Par Zahra – Le 4 avril 2025 – Source The Mazaj

Il existe une sorte de violence qui ne mutile pas et ne défigure pas le corps de ses victimes mais qui défigure l’esprit ; Elle est calme, corrosive et générationnelle. Frantz Fanon, le psychiatre et théoricien anticolonial martiniquais, l’avait compris mieux que quiconque. Fanon est, à mon avis, le penseur le plus convaincant lorsqu’il s’agit de comprendre les retombées psychologiques du colonialisme. Il se situe de manière unique à l’intersection de la psychologie, de la politique, de la sociologie et de l’expérience vécue.

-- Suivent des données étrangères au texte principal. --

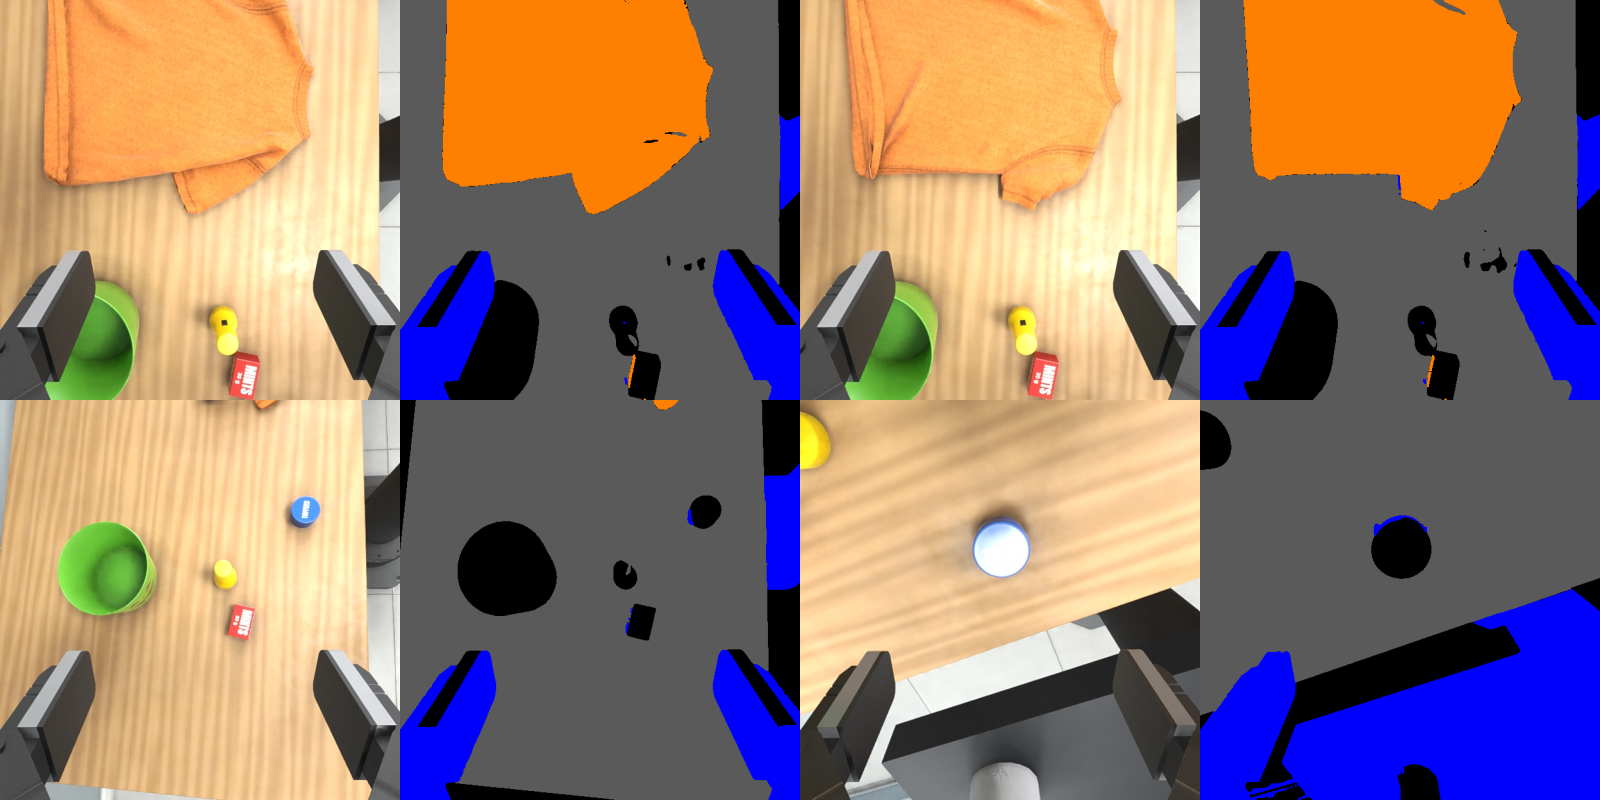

Lire Fanon n’est pas seulement un exercice intellectuel pour moi ; son écriture est profondément et intimement personnelle. En tant que chercheur et étudiant en psychologie, je reconnais les blessures psychiques qu’il décrit de manière si vivante et, en tant que membre de la diaspora irakienne, j’ai vu et entendu ces blessures de première main. Ils apparaissent dans les visages et les histoires des gens de ma propre communauté : les identités fracturées, la honte silencieuse, les efforts pour trouver une appartenance à des endroits auxquels on leur a systématiquement dit qu’ils n’appartenaient pas.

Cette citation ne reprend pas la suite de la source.